En el año 2005, el diario The Wall Street Journal caracterizaba a la Argentina como un país que hacía las veces de “refugio para terroristas”. En el año 2012, el martes pasado, una bomba fue hallada escondida en el teatro Gran Rex de Buenos Aires, programada para explotar el jueves mediante un mecanismo de activación por teléfono celular, cuando el ex presidente de Colombia, Álvaro Uribe, ofreciera allí una conferencia abierta al público.
¿Existe relación entre aquella denuncia que hiciera el diario norteamericano hace siete años y lo que sucedió esta semana? ¿Hasta qué punto puede ser cierto que la Argentina sea un lugar de fácil movilidad para el terrorismo? ¿O puede haberse tratado en puridad de una ingeniosa operación política para frustrar la convocatoria del estadista colombiano?

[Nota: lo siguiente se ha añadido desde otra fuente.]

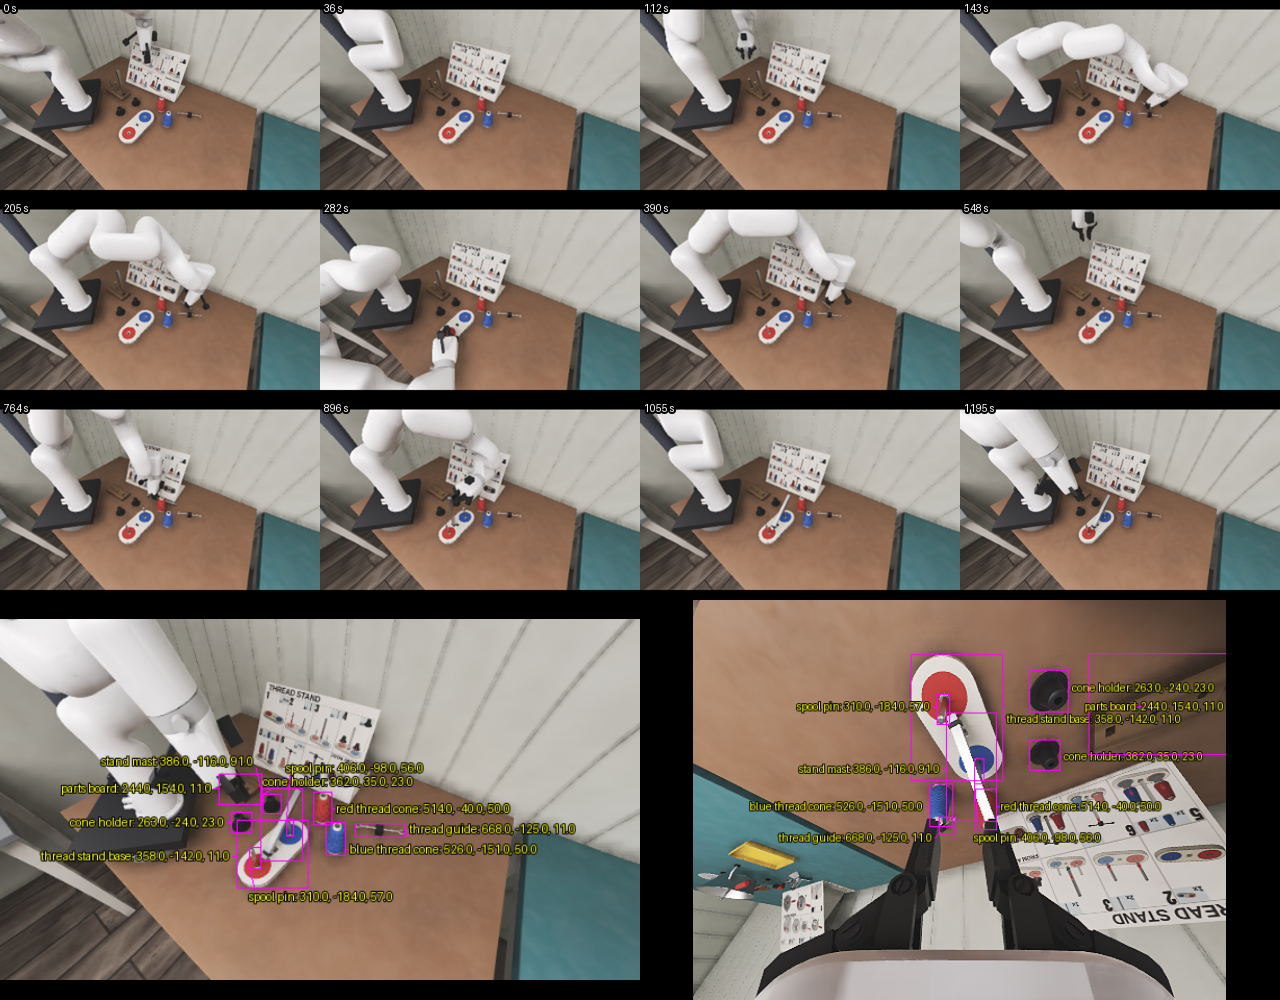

Si bien hasta el momento no se tienen respuestas certeras a ninguna de estas incógnitas, y de hecho existen opiniones encontradas entre el juez Norberto Oyarbide y la Policía Federal respecto al poder destructivo del artefacto, lo que interesa desde esta columna es reflexionar sobre la relación que sí existe entre un hecho como el del Gran Rex y la prédica gubernamental condescendiente con el terrorismo desde el 2003 a la fecha.
Digámoslo sin pelos en la lengua, porque ellos nunca los han tenido tampoco: el kirchnerismo se intentó posicionar a partir de sus inicios como la corriente política heredera de las organizaciones armadas de los años `70 y ciertamente lo han logrado.
En efecto, reivindicaron la lucha que éstas emprendieron contra la democracia y despreciaron hasta borrar de la historia a sus víctimas; homenajearon a sanguinarios terroristas en el denominado “Monumento a las víctimas del terrorismo de Estado” (donde tienen una placa de homenaje los asesinos del Cnl. Larrabure por ejemplo) y los invocaron como arquetipos del civismo y las “buenas causas”; colocaron a ex miembros de Montoneros y ERP en funciones públicas y reabrieron las causas judiciales contra quienes los combatieron; beneficiaron a terroristas extranjeros, como Jesús Lariz Iriondo de ETA o Sergio Apablaza del MIR, permitiendo que continuaran refugiados en el país al negar la extradición, y miraron a un costado en lo que respecta a los terroristas locales en potencia (armados y uniformados) que se instalaron en el norte de la Argentina bajo las órdenes de Milagro Sala nadie sabe muy bien para qué; nos impusieron a Hebe de Bonafini como “madre de todos los argentinos”, mientras ella y su organización homenajeaban públicamente a las FARC, defendían a los terroristas de la ETA y, según Shoklender, guardaban arsenales enteros y solicitaban entrenamientos a la narcoguerrilla; le hicieron creer a un grupo de jóvenes que están llamados a ser los Montoneros (versión paródica por supuesto) del Siglo XXI y los denominaron “La Cámpora”. La lista es interminable.
Lo que ocurrió el martes en el Gran Rex, independientemente de los pormenores que con el pasar de los días se vayan develando, es la consecuencia esperable de un caldo que viene cultivándose desde hace varios años ya. Un país que, lejos de tomar posiciones de expreso y claro rechazo al terrorismo, manifiesta por el contrario sus simpatías para con la violencia como argumento de lo político, invita ciertamente a que hechos de esta naturaleza ocurran en su territorio.
Por el momento, nadie alzó la voz ni la alzará. La gente cree tener cosas más importantes de las que preocuparse, y todo sigue igual. La bomba no estalló y Uribe pudo hablar, aunque con escasa concurrencia por el lógico miedo de la gente. Pero una pregunta queda sobre la mesa, sin respuesta: ¿Y si el explosivo (altamente destructivo o de reducido alcance) hubiera estallado?
(*) Tiene 23 años y es autor del libro “Los mitos setentistas”.